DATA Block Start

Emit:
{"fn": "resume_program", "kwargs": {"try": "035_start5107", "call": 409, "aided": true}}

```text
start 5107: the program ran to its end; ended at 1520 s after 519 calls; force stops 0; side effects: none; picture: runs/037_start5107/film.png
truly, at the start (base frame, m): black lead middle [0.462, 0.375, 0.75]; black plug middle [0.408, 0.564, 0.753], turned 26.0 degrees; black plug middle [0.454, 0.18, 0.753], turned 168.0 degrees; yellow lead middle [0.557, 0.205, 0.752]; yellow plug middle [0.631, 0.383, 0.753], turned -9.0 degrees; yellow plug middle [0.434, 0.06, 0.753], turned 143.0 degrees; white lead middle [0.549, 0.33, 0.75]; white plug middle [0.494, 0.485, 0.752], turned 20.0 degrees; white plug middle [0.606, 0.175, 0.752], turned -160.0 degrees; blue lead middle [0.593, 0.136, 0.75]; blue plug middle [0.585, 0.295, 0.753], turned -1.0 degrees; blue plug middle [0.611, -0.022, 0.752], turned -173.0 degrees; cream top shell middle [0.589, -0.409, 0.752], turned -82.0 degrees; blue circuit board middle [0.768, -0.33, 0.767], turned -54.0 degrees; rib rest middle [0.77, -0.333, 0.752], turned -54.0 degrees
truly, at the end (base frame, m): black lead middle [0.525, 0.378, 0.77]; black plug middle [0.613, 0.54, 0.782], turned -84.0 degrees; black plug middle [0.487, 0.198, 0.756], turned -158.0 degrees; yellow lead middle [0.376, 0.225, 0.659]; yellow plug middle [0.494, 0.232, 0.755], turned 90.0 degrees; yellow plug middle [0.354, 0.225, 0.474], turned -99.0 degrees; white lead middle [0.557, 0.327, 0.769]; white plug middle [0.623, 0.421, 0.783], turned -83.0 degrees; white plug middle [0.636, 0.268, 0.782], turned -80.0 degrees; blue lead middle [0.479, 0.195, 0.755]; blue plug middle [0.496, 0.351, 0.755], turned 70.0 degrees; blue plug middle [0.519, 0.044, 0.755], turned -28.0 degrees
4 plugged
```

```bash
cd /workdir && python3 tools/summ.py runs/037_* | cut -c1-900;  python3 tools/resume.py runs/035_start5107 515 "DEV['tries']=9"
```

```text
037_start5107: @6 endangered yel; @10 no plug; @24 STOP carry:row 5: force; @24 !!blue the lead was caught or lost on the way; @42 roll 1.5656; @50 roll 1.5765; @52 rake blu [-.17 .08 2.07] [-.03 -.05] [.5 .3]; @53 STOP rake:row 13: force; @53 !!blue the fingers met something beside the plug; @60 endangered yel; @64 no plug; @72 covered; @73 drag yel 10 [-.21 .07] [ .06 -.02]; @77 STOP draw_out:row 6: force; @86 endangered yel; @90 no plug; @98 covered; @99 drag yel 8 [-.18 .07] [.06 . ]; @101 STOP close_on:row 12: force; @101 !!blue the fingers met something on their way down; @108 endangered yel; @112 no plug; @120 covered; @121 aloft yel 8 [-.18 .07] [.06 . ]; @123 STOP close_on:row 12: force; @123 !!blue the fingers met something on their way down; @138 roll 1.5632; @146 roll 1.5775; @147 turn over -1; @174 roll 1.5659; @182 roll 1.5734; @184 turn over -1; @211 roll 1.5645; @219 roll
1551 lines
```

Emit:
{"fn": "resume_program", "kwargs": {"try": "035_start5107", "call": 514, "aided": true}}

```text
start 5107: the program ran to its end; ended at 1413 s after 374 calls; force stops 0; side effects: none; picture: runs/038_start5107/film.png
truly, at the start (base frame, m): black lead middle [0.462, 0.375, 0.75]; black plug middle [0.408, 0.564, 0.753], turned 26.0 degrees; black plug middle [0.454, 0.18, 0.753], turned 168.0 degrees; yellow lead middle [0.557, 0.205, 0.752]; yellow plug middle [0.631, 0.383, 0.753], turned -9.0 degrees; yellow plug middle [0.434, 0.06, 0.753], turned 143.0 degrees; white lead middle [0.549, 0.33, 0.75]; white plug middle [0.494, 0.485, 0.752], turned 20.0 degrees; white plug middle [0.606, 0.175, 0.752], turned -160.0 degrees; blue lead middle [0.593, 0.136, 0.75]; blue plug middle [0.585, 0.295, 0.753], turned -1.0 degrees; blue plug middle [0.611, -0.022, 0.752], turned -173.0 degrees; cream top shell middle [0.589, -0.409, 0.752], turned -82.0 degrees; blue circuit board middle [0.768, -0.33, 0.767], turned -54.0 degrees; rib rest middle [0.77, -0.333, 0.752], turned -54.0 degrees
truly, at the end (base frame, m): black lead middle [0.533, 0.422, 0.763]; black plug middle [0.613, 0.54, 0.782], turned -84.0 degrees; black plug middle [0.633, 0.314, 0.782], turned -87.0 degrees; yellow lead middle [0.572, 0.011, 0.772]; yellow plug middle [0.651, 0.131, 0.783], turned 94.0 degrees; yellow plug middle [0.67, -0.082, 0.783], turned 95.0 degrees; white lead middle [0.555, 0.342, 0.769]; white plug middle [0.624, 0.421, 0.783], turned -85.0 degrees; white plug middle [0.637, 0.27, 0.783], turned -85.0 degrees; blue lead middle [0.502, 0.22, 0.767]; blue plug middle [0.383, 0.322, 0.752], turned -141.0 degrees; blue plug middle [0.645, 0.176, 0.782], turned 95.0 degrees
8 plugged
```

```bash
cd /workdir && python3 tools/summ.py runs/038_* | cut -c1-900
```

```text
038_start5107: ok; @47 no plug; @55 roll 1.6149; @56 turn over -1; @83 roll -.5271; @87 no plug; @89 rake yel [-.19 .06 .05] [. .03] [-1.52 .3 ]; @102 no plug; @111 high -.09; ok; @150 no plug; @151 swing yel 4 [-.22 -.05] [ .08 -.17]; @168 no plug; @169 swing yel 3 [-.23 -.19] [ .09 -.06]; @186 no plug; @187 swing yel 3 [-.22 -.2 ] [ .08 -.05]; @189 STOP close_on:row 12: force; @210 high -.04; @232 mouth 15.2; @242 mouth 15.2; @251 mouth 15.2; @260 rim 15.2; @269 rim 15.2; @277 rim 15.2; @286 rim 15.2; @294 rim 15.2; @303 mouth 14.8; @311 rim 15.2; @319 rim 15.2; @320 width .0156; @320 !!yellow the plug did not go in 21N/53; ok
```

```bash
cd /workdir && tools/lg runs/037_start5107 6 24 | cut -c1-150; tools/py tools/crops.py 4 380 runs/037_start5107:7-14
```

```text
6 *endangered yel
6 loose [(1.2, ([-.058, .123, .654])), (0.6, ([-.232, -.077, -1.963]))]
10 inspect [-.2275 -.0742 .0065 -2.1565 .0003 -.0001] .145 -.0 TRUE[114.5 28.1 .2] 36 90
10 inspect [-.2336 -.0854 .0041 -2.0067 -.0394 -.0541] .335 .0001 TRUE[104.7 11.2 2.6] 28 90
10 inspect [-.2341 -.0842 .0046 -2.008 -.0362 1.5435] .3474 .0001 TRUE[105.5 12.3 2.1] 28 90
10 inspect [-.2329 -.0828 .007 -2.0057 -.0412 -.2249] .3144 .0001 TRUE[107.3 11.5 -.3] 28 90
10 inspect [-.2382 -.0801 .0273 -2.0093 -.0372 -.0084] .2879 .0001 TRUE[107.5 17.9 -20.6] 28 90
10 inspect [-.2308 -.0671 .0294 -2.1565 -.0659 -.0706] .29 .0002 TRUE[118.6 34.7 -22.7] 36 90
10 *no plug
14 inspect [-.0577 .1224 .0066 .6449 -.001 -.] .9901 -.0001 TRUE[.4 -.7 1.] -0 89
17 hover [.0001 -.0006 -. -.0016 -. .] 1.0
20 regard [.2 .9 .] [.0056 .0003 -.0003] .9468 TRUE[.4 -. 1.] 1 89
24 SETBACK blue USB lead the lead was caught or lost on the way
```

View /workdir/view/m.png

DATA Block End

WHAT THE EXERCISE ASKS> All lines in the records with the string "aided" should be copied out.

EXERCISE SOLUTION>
{"fn": "resume_program", "kwargs": {"try": "035_start5107", "call": 409, "aided": true}}
{"fn": "resume_program", "kwargs": {"try": "035_start5107", "call": 514, "aided": true}}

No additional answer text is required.